What is missing at Hillcrest?

 

Currently, the commonly held view is that the teaching of reading, writing, speaking, and listening skills is the job of the English/ESL teacher.  This is true, but students require steady practice applying the skills and strategies taught in the English/ESL classes.  Many of our walkthroughs last year highlighted how these skills are not formally taught or assessed consistently across the subject areas. 

 

What are the characteristics of a secondary school-wide writing policy?

 

 

What does a school-wide revision and editing policy accomplish?

 

It provides vision and direction from which subject areas teachers can develop literacy practices that are specific and consistent.  It also supports the student’s independent writing capacity.

 

What practices do schools with effective writing policies follow?

 

Research shows that schools that consistently develop fluent, highly competent writers follow established practices:

 

 

 

 

 

 

A few classroom activities commonly associated with writing across the curriculum efforts are described below.

 

Short in-class writings

 

Entrance and exit slips: Entrance slips, often taking only a couple of minutes at the beginning of class, ask students to make a list of questions or write a few sentences describing what they already know about the day's topic. They may be collected and read anonymously as a way to begin class. Exit slips, done at the end of class, ask students to summarize what was discussed that day or reflect on strategies they used to learn new material (Gere, 1985).
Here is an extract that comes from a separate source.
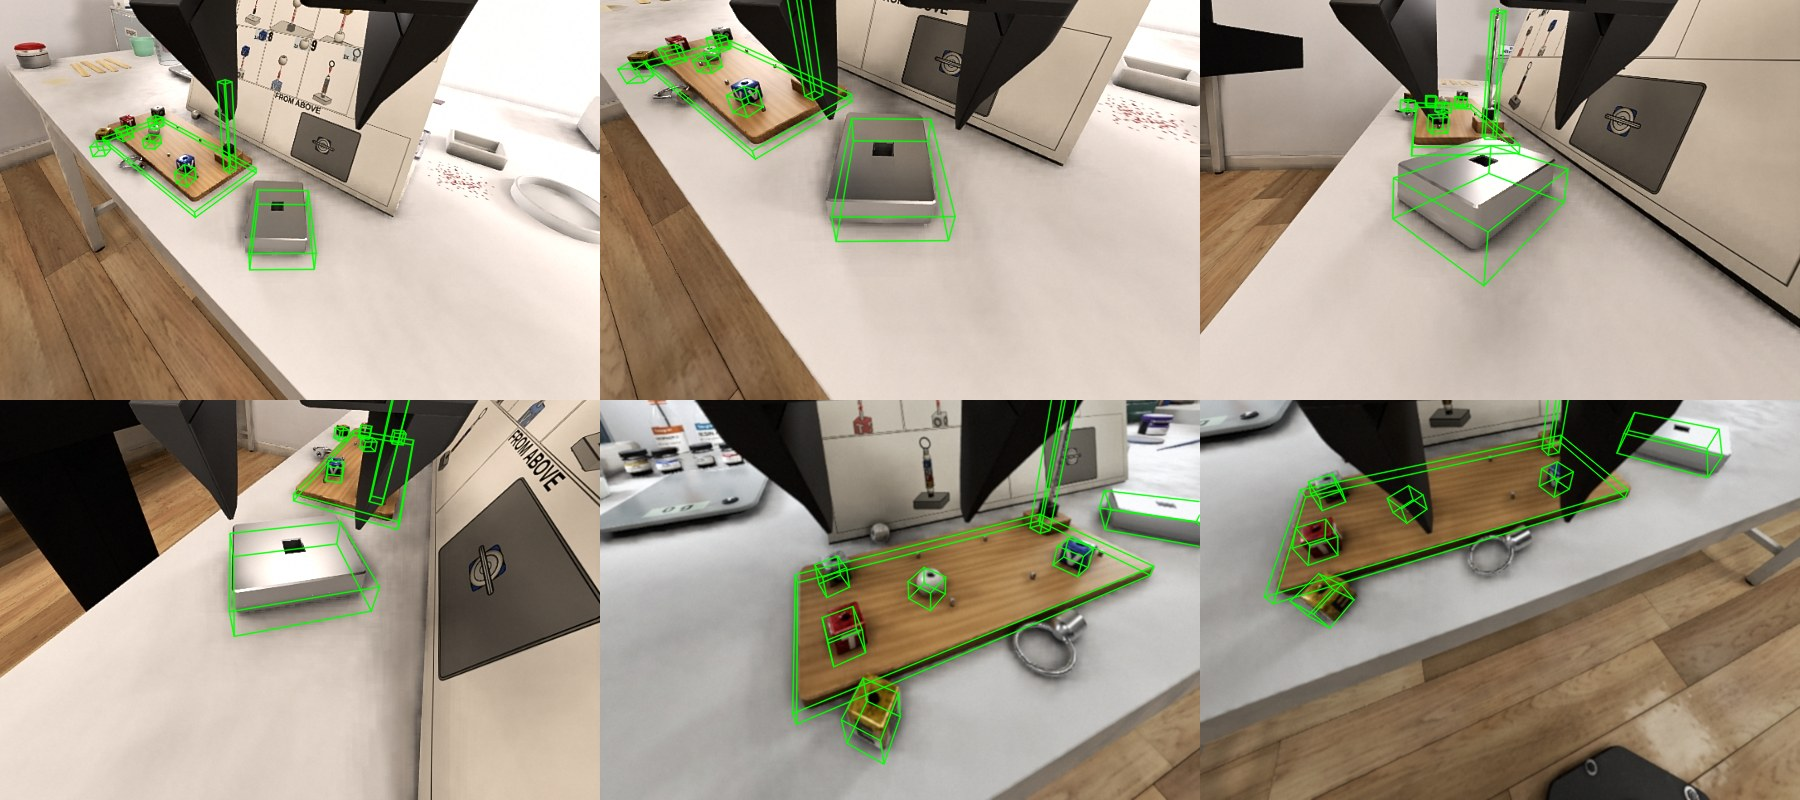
Ideally, these short writings serve two purposes: they give teachers a quick means of assessing what students know about a topic, and they give students an opportunity to process new ideas, identify trouble spots, and review, which may also help activate long-term memory.

 

Written conversations: By asking students to write for five minutes about a topic to be discussed in class that day, teachers give students time to explore what they think about a topic before being called on to contribute to the discussion. In some cases, teachers ask students to share their initial ideas with a partner, and then write a collaborative response to the question before moving into a whole-class conversation (see Daniels, 1994, for example). Other teachers use these five-minute prompts to model prewriting for students, helping them get started on papers by writing in short increments about related topics.

 

Self-assessments: Often taking no more than a few minutes, students write short assessments of a project they are currently working on or are about to turn in: What was the most difficult part of this assignment? Why? What part are you most satisfied with? What will this project show me that you have learned? The purpose of self-assessments may be teacher-based, student-based, or both. Teachers may use them primarily to gauge students' understanding of a topic, or to help students monitor their learning themselves.

 

Ongoing projects

 

Journals and learning logs: Journals and learning logs ask students to explore course content in writing. An ongoing collection of writing that can be designed to achieve multiple purposes, journals are often used to summarize newly-learned information, dialogue with peers or teacher about areas of confusion, and generate questions for further investigation. A common use of learning logs in math and science classrooms is to have students explain problem-solving processes in writing.

 

Double entry journals: A variation on learning logs, double entry journals are typically used to help students better understand course readings. On one side of the page, students copy or summarize important passages from the text. In an adjacent column, they may explain the significance of the passage, draw connections to other readings or experiences, or discuss how the idea might be applied in real life (see Bruce & Mansfield, 1994).

 

Scrapbooks: Scrapbooks are another low-tech twist on learning logs that can be done either individually or collaboratively. In addition to their own writing about course material, students weave in pictures, excerpts from fellow students' writing, teacher and peer feedback, and other "artifacts" of the learning process. Like class portfolios, they provide multiple opportunities for review, reflection, and revision, ostensibly helping students to monitor learning strategies and develop stronger metacognitive skills.

 

"Blogs," chats, and online discussion forums: While some educators hesitate to use live online journals ("blogs") and discussion forums for their classes due to the difficulty of intercepting inappropriate posts, others have found ways to use these formats successfully. Depending on available software, students may use Web-based learning platforms to post comments to online discussions, brainstorm ideas for group projects, generate and exchange review questions for tests, or provide one another with written feedback on drafts of assignments.

 

 

 

How to Teach the High Frequency and Content Specific Academic Terms and Phrases

 

Text Box: Bottom  Line
Students who receive research-based, systematic,
planned instruction of vocabulary words that are key to the curriculum will learn significantly more of the content presented.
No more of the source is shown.